室内濃度指針値/家の中の空気~知ってるようで知らないネタ①

皆さん、こんにちは。
+e.wood(プラスイーウッド)三浦製材の中川です。

密かに人気の「住まいあるある」の延長です。今回は知っているようで実は知らない~「へ~×10」のお話を。

建築に携わっている方、特に住宅建築に携わっている方、そして健康住宅を建てたい!とお考えの方々は聞いたことがあると思います「室内濃度指針値」という言葉。

「知ってるよ!室内のTVOC(総有機化合物)のそれぞれの指針値でしょ?」

はい、正解です。
トルエンやキシレンなど、聞くからに体に悪そうな有機化合物が部屋の中の空気中に占める割合の指針です。

が、質問はここからなのです。

その指針値の定義とは?

いかがでしょうか?
即答できる方、いらっしゃるでしょうか?
建築に携わっている方々でも、即答できる方はどれくらいの割合でいらっしゃるでしょうか?(ケンカを売っているわけではありません)

答えは、

現時点で入手可能な毒性に係る科学的知見から、人がその濃度の空気を一生涯にわたって接種しても、健康への有害な影響は受けないであろうと判断される値。

いかがでしょうか。
何が言いたいのかと言うと、明らかに「体に悪い」ということは判っているのですが、現時点での科学的知見(←ここがミソ)で、これくらいなら大丈夫だよ(と思う)!
ということなんですね。
定義は難しい言い回しで書いてありますが、要約すればものすごく曖昧なもの、なわけです。
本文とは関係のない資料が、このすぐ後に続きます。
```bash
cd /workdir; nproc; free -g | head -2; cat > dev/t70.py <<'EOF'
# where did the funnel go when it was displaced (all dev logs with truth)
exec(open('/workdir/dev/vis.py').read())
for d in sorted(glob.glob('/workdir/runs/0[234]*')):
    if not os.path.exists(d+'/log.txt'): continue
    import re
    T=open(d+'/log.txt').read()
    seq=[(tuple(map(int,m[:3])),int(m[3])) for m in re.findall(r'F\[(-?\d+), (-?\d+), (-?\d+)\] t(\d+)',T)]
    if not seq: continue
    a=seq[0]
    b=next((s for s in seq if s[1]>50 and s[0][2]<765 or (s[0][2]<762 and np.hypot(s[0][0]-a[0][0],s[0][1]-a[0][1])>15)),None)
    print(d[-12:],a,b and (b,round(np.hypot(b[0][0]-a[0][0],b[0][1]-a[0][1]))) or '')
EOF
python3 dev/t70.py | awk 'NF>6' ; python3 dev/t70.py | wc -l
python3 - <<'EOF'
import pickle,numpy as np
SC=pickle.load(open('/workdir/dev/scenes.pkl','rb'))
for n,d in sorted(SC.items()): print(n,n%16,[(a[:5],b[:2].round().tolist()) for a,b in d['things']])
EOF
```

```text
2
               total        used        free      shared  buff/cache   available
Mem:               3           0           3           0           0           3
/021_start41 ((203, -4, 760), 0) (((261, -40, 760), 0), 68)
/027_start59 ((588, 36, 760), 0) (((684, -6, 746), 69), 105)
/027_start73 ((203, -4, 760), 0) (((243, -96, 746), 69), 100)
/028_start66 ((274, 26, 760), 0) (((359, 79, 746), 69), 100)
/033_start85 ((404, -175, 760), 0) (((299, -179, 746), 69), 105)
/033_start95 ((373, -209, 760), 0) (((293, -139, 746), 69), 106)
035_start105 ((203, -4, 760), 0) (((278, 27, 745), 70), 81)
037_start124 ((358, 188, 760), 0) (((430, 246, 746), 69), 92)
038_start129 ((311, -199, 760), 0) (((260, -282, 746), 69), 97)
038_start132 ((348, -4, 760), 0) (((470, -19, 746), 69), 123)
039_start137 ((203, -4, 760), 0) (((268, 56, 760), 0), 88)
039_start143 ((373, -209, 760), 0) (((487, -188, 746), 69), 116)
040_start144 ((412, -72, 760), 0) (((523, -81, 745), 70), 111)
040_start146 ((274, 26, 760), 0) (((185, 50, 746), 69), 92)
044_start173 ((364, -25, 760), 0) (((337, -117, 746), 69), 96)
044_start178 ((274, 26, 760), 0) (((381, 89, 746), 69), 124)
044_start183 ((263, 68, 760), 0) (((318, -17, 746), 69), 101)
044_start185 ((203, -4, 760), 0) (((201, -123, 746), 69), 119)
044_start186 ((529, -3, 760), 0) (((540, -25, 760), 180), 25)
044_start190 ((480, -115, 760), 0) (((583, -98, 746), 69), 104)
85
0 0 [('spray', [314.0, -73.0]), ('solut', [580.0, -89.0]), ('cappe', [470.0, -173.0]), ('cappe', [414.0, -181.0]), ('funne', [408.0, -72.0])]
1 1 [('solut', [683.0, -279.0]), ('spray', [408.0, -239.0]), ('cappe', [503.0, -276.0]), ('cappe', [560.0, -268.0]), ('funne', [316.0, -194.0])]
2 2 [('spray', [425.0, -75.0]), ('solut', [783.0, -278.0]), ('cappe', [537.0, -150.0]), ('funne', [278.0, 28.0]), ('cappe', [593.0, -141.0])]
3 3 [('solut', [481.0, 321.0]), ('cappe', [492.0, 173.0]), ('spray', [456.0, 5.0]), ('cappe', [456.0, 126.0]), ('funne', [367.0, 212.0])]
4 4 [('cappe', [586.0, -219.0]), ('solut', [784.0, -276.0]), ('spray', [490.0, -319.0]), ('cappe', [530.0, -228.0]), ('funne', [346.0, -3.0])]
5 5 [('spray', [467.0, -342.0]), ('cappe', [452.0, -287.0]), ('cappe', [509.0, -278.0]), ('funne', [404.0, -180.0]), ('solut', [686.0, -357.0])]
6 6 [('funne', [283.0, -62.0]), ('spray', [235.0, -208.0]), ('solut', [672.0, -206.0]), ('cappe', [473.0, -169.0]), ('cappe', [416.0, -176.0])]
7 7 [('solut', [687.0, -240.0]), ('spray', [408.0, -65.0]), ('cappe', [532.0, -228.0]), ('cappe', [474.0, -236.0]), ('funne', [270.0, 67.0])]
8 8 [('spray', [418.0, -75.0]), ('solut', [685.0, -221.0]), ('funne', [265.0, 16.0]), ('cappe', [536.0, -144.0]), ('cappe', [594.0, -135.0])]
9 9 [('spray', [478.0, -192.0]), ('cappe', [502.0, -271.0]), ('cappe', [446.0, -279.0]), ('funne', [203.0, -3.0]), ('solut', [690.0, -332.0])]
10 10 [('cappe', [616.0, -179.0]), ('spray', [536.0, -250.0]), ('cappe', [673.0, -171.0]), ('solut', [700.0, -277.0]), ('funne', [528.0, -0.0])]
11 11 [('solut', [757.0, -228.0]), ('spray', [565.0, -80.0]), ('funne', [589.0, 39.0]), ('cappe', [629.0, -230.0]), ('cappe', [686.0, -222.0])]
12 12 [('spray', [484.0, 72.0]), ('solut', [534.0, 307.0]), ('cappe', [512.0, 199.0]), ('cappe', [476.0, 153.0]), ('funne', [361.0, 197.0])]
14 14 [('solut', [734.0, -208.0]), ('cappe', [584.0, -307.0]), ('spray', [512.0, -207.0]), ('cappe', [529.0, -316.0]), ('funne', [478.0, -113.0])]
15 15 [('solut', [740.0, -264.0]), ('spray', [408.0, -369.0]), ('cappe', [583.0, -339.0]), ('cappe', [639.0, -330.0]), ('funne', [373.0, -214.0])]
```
おそらくは、ほとんどの人は一生の内の半分くらいの時間は家の中にいると思うのですが、家の中の重要な健康指針である「空気質」に関してはこのような感じなのです。

「基準値内です。」なんていう言葉にどれほどの説得力があるでしょうか。
(筆者は科学者ではありません。あくまで一個人の見解です)

弊社新築のお客様の室内濃度調査

では、本日のまとめ。

知っているようで知らないネタ①
「室内濃度指針値」とはTVOC(総有機化合物)のそれぞれの室内空気に占める指針値、

ということよりも、体に悪いと分かっているのに「一生吸っても大丈夫!保証しますよ」という数値を定めたものではない。

ということでした。「じゃ、どうしたらいいの?」
全3回くらいで、後日書いてみたいと思います。

追伸
1月17日付厚生労働省が改定した室内濃度指針値への最近の建材業界の動きを受けコラムを書きました。
健康住宅、室内空気質に関する責めを負うものではありません。悪しからずご了承ください。